SMB’s Grand Slam: Brown’s untold story
This year marks the 25th anniversary of San Miguel Beer’s PBA Grand Slam. It was an achievement made even more enormous by what the franchise had gone through during those times. In 1986, because of the economic and political changes of the times, the team took a leave of absence during the first two conferences of the season, the only time the Beermen did not play in the league in 40 years. In the Open Conference, the entire national team, then carrying Northern Cement, entered the league, save for Allan Caidic who was prevailed upon to stay with the national squad. At the end of 1987, the new edition San Miguel Beer won its first championship under head coach Norman Black, almost sweeping Hills Brothers in the finals.
At the time, Ricardo Brown had already had a successful few years with Great Taste Coffee. Despite being a youngster among legendary players from the Crispa and Toyota teams of the 1970’s, Brown was often asked to carry the team, and they won four straight championships bridging 1984 and 1985, and two more in 1987. But the times were changing, and the veterans on the squad were retiring or being traded. Brown knew it was time to leave. Black, whom Brown had played alongside in 1983, was opening the door to SMB.
“It wasn’t easy at first, because they were popular they were already successful, and I was a very popular player myself coming in,” recalls Brown. “I’d won an MVP; I’d made the Mythical Five many times. So coming in to that team I wasn’t quite sure how that’s gonna work, but I trusted Norman, that he wouldn’t bring me there unless he felt that I would be an asset. But obviously, when I came in, there were gonna be playing time issues.
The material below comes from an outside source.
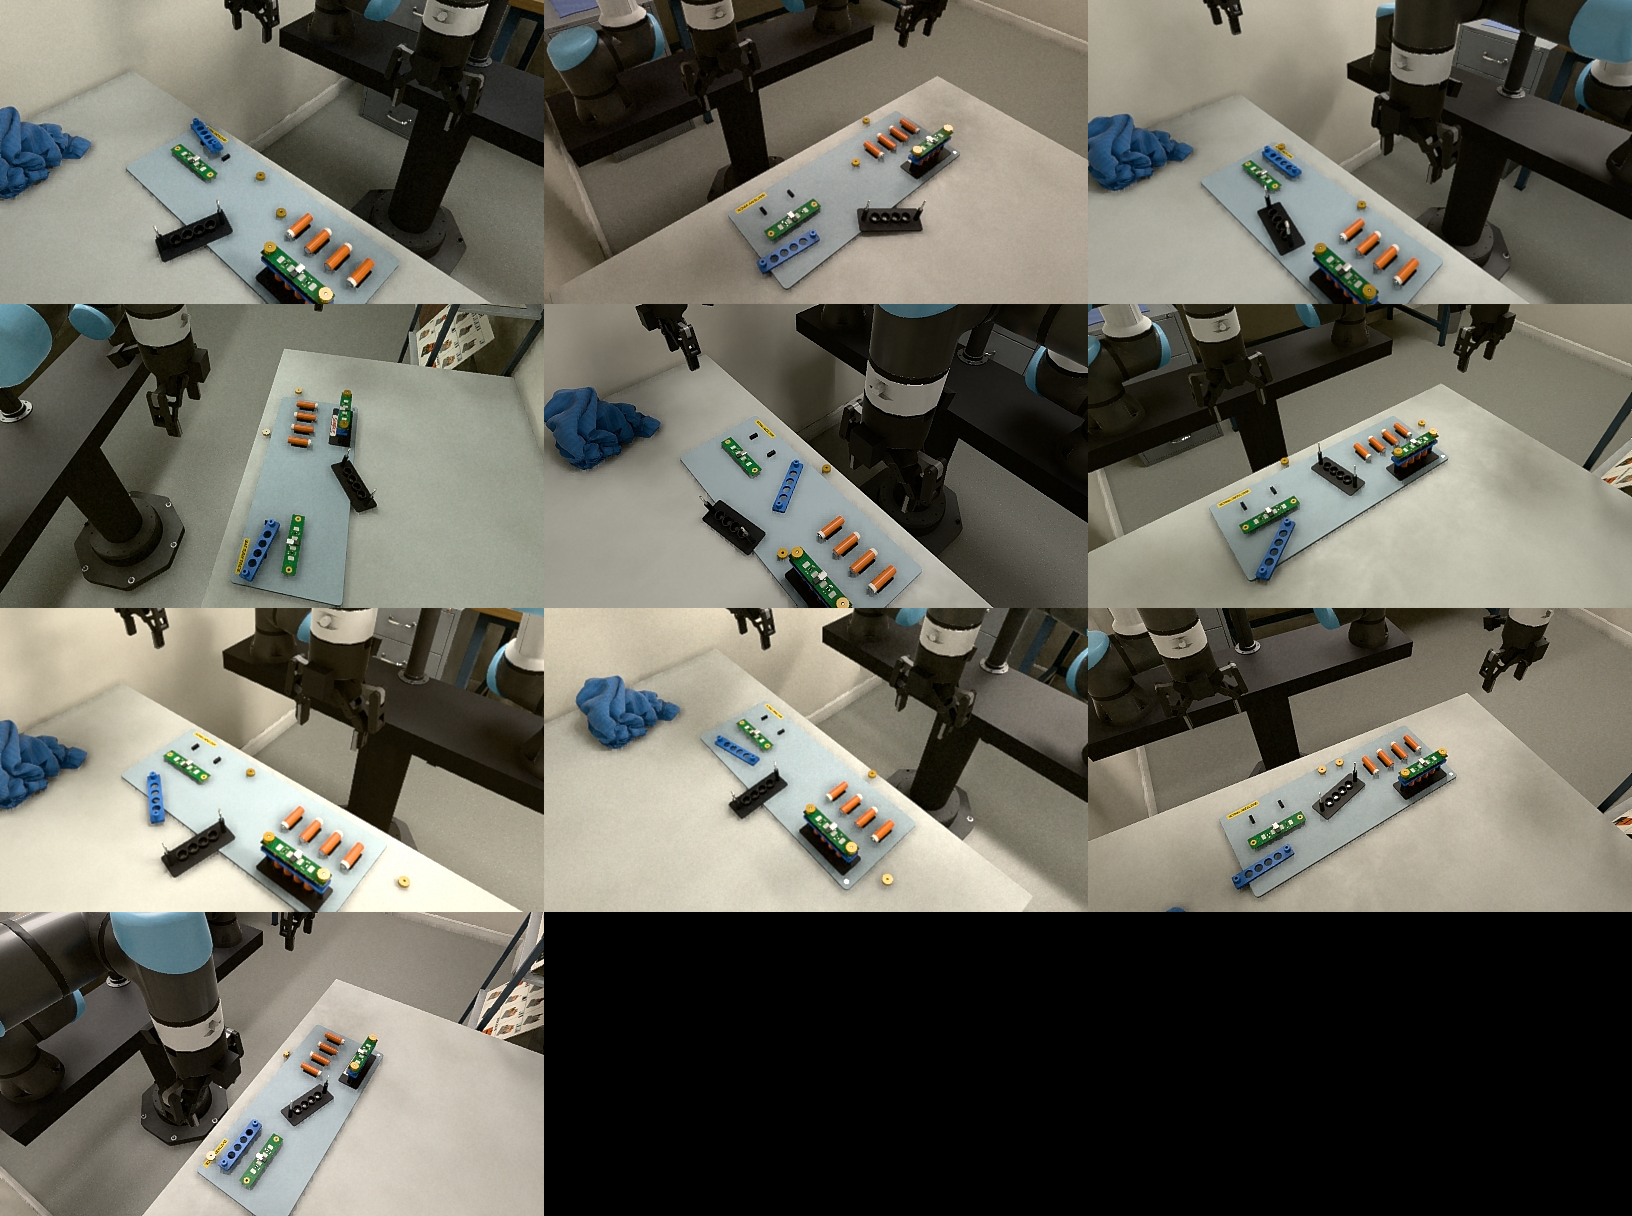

Some players got a lot playing time the previous year. To the credit of the players that were affected, it never really was brought to me on a personal level, and we all played together. My relationship with Hector Calma, Franz Pumaren, and Samboy Lim, and Alfie Almario, we go way back, you know when I came first here in the Philippines. It became easy, because of the style of player of San Miguel if fit me like a glove.”
Brown also relished the fact that he wasn’t really required to score, and was free to create. Having all that talent on the fastbreak was just such as luxury, and it conjured memories of watching Earl Monroe.
“When I had the ball in the middle, and I had two on the wings and I had a couple of trailers, a couple of defenders, that’s when my eyes got big,” Brown admits. “I didn’t know what I was gonna do, I never knew what I was gonna do. Let just go with this and let’s see what’s gonna happen and what we’re gonna put on the canvas.”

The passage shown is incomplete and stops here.